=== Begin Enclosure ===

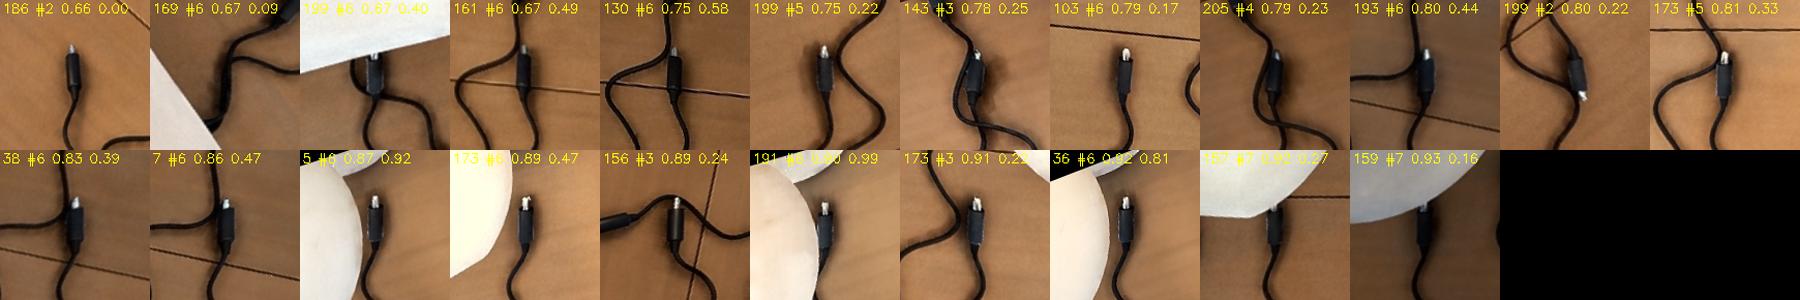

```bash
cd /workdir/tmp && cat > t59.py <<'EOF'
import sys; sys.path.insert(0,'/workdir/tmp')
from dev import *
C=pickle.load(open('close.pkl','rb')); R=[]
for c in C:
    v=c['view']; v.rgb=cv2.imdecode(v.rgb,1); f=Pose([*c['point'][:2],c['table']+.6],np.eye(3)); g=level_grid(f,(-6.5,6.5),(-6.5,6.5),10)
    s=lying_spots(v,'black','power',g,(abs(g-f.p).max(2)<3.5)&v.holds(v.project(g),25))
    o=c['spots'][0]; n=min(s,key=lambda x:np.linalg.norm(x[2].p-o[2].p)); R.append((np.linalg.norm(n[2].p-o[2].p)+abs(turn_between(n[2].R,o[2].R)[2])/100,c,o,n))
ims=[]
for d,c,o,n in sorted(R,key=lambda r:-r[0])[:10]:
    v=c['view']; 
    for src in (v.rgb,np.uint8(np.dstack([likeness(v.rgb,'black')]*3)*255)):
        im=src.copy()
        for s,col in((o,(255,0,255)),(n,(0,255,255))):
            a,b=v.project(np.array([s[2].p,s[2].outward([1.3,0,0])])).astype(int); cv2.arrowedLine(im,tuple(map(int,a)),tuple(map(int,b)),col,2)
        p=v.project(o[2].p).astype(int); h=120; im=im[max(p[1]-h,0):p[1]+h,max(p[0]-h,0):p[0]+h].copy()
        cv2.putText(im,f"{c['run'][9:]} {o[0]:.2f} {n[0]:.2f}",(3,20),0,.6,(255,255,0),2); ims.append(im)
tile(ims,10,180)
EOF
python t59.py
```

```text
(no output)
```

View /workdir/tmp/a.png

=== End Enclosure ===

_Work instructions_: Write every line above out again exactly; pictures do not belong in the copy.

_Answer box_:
```bash
cd /workdir/tmp && cat > t59.py <<'EOF'
import sys; sys.path.insert(0,'/workdir/tmp')
from dev import *
C=pickle.load(open('close.pkl','rb')); R=[]
for c in C:
    v=c['view']; v.rgb=cv2.imdecode(v.rgb,1); f=Pose([*c['point'][:2],c['table']+.6],np.eye(3)); g=level_grid(f,(-6.5,6.5),(-6.5,6.5),10)
    s=lying_spots(v,'black','power',g,(abs(g-f.p).max(2)<3.5)&v.holds(v.project(g),25))
    o=c['spots'][0]; n=min(s,key=lambda x:np.linalg.norm(x[2].p-o[2].p)); R.append((np.linalg.norm(n[2].p-o[2].p)+abs(turn_between(n[2].R,o[2].R)[2])/100,c,o,n))
ims=[]
for d,c,o,n in sorted(R,key=lambda r:-r[0])[:10]:
    v=c['view']; 
    for src in (v.rgb,np.uint8(np.dstack([likeness(v.rgb,'black')]*3)*255)):
        im=src.copy()
        for s,col in((o,(255,0,255)),(n,(0,255,255))):
            a,b=v.project(np.array([s[2].p,s[2].outward([1.3,0,0])])).astype(int); cv2.arrowedLine(im,tuple(map(int,a)),tuple(map(int,b)),col,2)
        p=v.project(o[2].p).astype(int); h=120; im=im[max(p[1]-h,0):p[1]+h,max(p[0]-h,0):p[0]+h].copy()
        cv2.putText(im,f"{c['run'][9:]} {o[0]:.2f} {n[0]:.2f}",(3,20),0,.6,(255,255,0),2); ims.append(im)
tile(ims,10,180)
EOF
python t59.py
```

```text
(no output)
```

View /workdir/tmp/a.png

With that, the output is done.